Crisis migratoria

Médicos sin Fronteras alerta de la crisis humanitaria de los inmigrantes centroamericanos hacinados en México

La oenegé sanitaria denuncia las situaciones de violencia que padeden los centroamericanos mientras esperan para pedir asilo

El Periodico, Montse Martínez, 11-02-2020

Van de un infierno a otro, de la violencia extrema en el país de origen a la violencia en el país obligado a brindarles protección. La organización internacional Médicos Sin Fronteras (MSF) ha hecho público un informe en el que constata la crisis humanitaria que padecen los inmigrantes del triángulo norte de Centroamérica – El Salvador, Guatemala y Honduras – que, camino de Estados Unidos, quedan atrapados en México, a merced de la violencia de bandas criminales y de las agresivas políticas migratorias que les deniegan la protección a la que tienen derecho.

Una "combinación de barreras"  – reza el informe de la oenegé que lleva por título Sin Salida –  pone en peligro la salud física y mental de las personas.

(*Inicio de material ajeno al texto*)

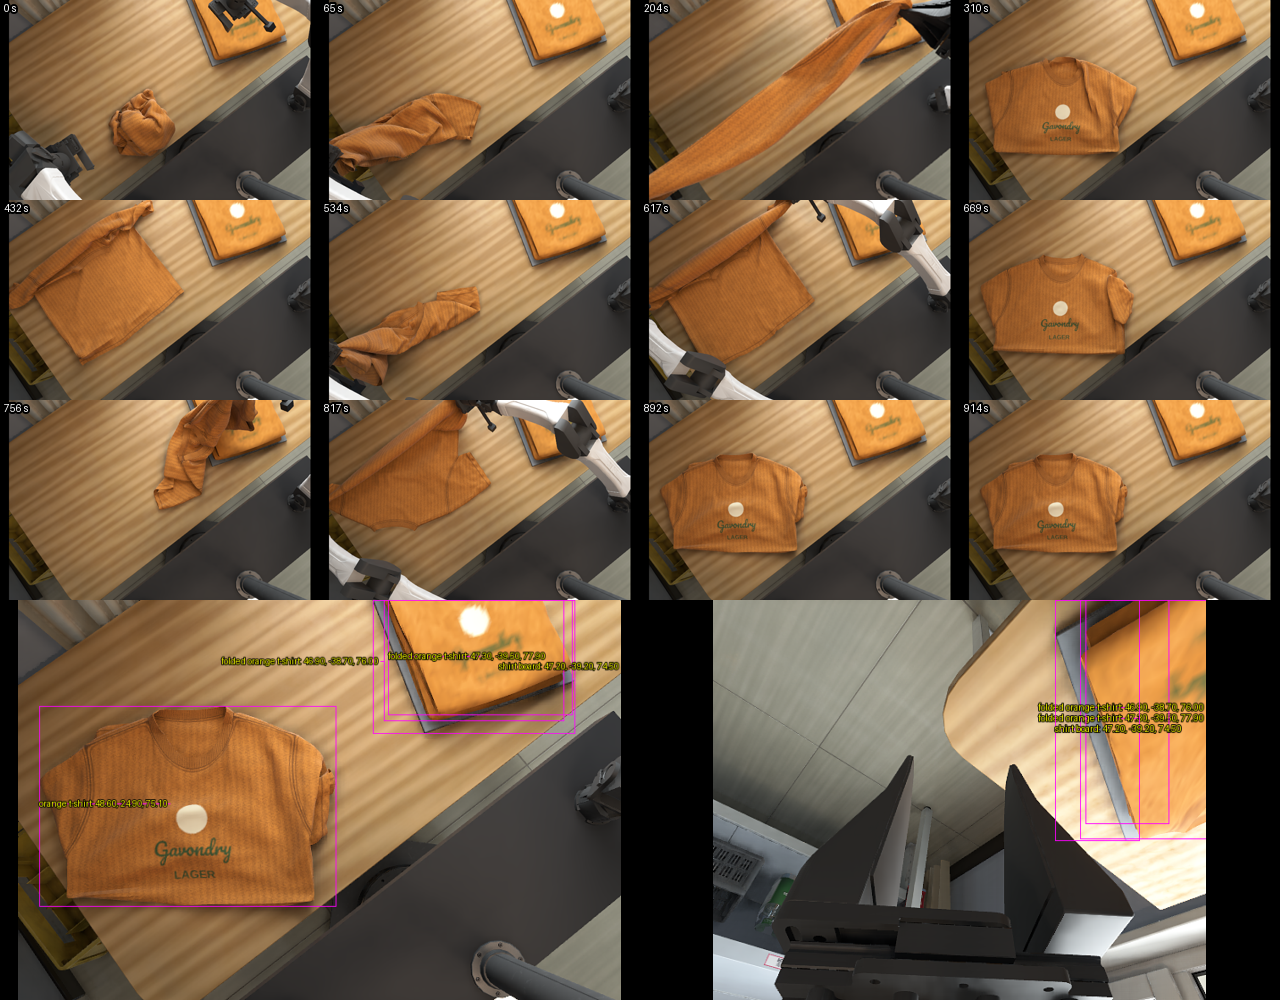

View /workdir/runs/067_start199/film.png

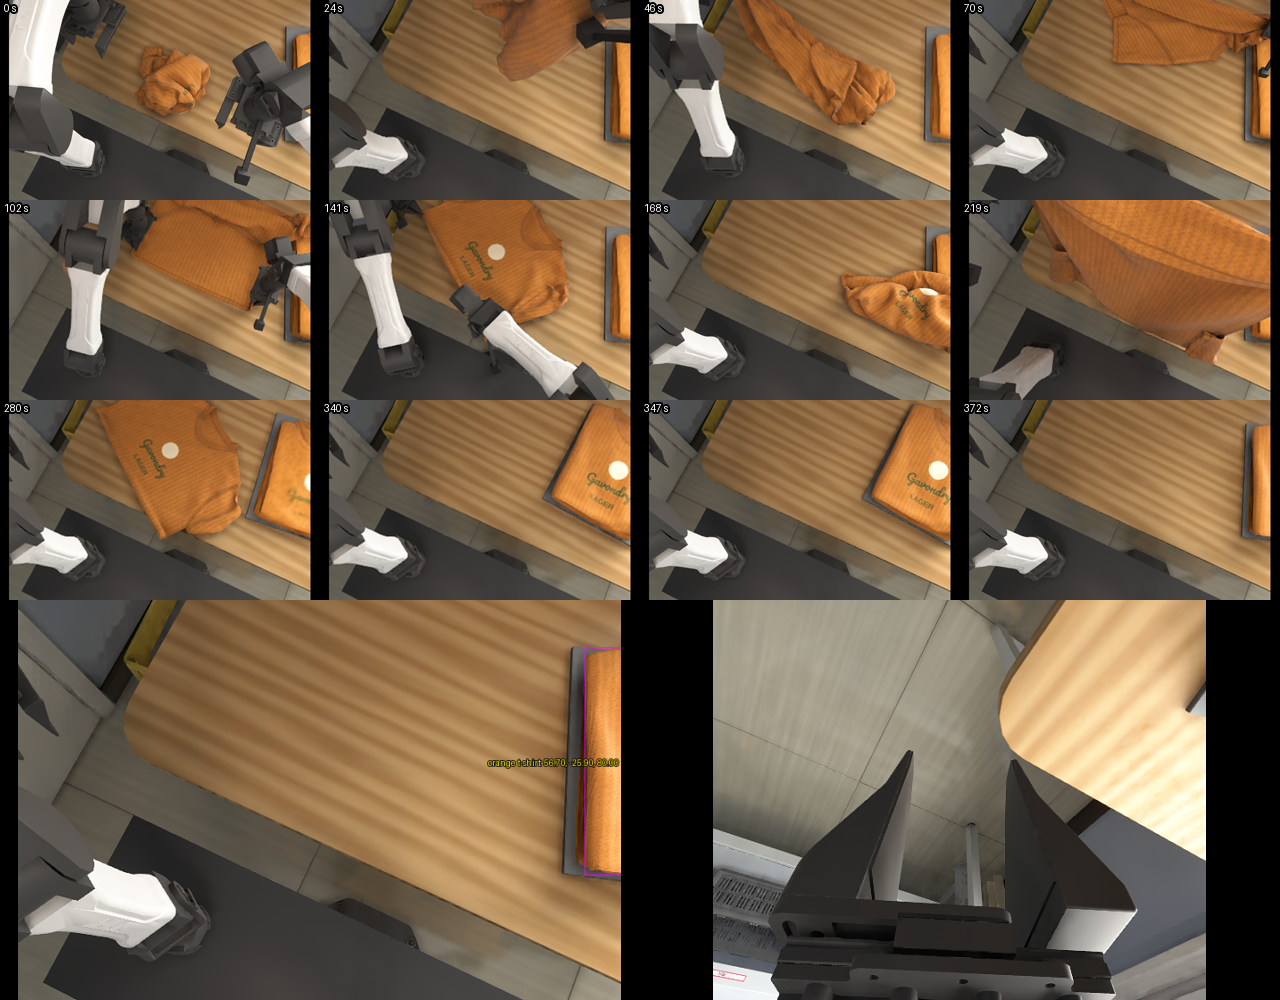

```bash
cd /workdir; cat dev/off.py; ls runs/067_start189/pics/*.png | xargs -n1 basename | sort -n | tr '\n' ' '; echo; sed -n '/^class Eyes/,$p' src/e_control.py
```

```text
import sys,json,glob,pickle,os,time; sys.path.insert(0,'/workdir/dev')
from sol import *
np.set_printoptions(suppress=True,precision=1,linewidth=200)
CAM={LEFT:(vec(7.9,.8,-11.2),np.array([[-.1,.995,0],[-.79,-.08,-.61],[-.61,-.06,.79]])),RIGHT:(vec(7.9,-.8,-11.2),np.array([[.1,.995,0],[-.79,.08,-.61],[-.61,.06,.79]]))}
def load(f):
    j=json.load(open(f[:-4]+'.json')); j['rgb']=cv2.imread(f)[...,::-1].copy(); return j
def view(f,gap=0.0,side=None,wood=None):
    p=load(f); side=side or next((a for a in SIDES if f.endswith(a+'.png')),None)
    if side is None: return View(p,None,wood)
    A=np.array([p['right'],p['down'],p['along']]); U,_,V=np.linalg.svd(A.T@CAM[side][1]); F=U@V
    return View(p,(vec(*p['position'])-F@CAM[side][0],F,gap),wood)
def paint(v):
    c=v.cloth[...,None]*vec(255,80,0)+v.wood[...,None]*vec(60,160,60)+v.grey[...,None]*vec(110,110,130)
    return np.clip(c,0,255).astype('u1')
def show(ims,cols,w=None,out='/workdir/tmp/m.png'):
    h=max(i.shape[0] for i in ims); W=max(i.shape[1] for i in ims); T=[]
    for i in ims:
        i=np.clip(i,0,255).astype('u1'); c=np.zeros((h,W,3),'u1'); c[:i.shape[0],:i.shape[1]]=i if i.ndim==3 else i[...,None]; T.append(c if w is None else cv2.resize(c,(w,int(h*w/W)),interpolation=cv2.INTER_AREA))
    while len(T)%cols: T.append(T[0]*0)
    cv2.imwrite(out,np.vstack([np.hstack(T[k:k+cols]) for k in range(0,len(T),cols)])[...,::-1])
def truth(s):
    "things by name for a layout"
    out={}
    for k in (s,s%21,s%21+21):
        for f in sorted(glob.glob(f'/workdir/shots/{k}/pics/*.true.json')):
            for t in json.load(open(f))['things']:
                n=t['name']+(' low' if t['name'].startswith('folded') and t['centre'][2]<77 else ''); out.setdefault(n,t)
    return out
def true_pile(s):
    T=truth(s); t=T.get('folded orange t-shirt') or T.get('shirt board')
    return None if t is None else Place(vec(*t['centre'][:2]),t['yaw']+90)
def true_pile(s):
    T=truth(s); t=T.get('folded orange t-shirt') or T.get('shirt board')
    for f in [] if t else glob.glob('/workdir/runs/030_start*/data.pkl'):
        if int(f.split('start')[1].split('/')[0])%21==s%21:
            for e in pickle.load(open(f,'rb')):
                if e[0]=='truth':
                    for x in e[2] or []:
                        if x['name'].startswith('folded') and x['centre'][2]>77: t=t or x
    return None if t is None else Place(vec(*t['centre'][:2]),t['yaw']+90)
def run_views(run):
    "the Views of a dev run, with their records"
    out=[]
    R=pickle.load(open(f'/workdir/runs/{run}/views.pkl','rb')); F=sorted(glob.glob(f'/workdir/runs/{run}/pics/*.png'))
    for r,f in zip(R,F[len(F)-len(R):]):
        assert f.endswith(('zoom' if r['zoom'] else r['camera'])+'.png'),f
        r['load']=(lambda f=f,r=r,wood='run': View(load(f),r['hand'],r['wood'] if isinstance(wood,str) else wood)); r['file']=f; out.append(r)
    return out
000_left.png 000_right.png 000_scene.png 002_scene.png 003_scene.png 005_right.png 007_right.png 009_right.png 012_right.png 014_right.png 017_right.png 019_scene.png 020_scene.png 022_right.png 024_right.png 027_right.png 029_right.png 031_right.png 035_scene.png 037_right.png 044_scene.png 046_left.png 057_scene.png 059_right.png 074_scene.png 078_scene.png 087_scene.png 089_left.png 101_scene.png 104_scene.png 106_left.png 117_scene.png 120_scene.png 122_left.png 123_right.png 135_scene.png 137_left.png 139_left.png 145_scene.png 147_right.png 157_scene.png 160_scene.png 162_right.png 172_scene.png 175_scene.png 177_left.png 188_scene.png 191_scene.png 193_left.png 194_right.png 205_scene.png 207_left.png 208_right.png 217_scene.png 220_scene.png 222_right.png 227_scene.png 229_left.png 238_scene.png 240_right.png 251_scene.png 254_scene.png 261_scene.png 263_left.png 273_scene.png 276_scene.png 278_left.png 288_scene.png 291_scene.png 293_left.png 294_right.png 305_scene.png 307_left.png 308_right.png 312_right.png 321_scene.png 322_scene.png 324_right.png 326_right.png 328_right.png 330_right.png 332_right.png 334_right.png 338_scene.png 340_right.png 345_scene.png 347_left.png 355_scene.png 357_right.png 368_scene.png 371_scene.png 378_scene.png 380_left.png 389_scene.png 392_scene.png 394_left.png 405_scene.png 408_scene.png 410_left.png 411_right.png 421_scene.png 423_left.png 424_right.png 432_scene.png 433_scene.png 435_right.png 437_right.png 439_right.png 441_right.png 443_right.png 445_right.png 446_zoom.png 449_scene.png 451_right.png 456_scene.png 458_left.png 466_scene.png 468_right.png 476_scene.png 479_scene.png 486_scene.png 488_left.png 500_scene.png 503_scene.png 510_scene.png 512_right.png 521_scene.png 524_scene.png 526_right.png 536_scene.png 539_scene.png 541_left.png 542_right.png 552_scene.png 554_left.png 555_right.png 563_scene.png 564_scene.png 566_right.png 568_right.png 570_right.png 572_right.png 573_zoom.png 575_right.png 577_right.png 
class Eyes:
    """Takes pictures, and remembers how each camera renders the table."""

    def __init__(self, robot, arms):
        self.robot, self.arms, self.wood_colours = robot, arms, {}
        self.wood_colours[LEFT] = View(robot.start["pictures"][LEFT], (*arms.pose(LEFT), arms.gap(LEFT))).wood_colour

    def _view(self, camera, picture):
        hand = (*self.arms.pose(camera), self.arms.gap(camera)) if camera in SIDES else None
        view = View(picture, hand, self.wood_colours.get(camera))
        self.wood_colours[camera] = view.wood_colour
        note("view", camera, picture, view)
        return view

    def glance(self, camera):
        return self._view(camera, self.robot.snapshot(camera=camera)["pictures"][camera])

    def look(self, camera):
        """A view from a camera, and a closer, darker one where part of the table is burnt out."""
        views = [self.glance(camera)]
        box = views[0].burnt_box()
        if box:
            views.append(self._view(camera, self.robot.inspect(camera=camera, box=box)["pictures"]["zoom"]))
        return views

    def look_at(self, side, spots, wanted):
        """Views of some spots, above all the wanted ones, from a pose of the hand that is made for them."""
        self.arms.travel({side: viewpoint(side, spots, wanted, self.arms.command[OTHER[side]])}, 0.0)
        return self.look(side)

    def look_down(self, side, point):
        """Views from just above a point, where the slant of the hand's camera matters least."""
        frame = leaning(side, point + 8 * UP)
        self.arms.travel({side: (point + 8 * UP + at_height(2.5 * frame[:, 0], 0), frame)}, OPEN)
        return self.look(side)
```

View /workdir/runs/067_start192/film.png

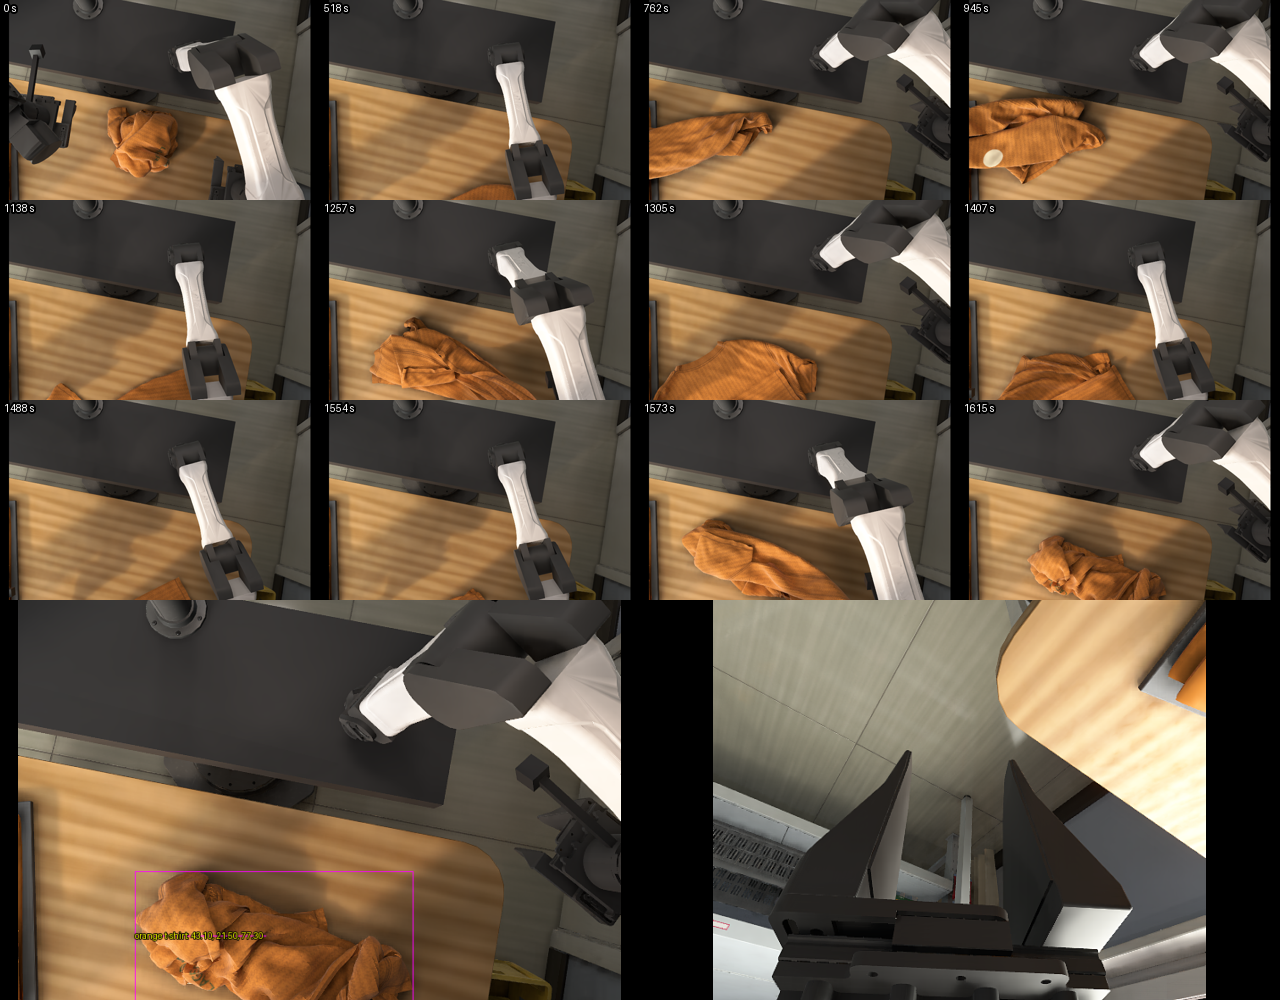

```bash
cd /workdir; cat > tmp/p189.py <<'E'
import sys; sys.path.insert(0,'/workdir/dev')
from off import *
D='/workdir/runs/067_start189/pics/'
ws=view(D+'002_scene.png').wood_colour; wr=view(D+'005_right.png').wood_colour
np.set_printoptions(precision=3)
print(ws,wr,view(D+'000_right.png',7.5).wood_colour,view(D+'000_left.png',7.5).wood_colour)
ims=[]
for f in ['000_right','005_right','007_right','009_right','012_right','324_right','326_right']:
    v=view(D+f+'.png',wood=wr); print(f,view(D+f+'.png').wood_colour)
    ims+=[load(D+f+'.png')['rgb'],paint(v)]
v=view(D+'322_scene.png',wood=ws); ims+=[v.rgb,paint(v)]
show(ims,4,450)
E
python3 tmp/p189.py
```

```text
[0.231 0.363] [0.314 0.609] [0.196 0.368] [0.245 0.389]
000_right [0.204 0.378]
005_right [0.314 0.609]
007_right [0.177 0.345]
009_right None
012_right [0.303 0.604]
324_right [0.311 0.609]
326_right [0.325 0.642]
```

Un total de medio millar de inmigrantes y solicitantes de asilo centroamericanos han ofrecido su testimonio, así como el personal de MSF que atendió a más de 26.000 personas a lo largo de la ruta migratoria en los nueve primeros meses del 2019.

“Tras años de atención a población centroamericana en tránsito por México y con base en los testimonios y datos de nuestras consultas, tenemos claro que muchos de nuestros pacientes huyen desesperadamente de la violencia en sus países”, explica Sergio Martín, coordinador general de Médicos Sin Fronteras en México, que añade: “Necesitan protección, asistencia y la oportunidad de poder pedir asilo y, en lugar de esto, se enfrentan a más violencia en la ruta migratoria y se les prohíbe la estancia en los países donde podrían estar a salvo”. “Quedan atrapados y sin ninguna posibilidad de acceder a mecanismos de protección”, sentencia.

La mitad de los entrevistados aseguran que la violencia ha motivado la salida de sus países. Una violencia que se reproduce en su vieje por México, sea como asalto, extorsión, agresión sexual o torturas. Una vez en territorio mexicano, las políticas migratorias basadas en la criminalización y la disuasión aplicadas por EEUU y el propio Estado mexicano incrementan todavía más, si cabe, los riesgos. Un dato del informe ilustra, por revelador, esta realidad: el 75% de los pacientes de MSF obligados a permanecer en la ciudad fronteriza de Nuevo Laredo relataron haber sido secuestrados durante días con el objetivo de extorsionarles.

La organización denuncia que las recientes medidas adoptadas por el Gobierno de EEUU y los acuerdos bilaterales entre los gobiernos de la región suponen el desmantelamiento de facto de las potíticas de protección. La creciente presión de EEUU ha conducido a un giro radical en las políticas migratorias de México. En el 2019, el Gobierno redujo drásticamente el número de visas humanitarias otorgadas.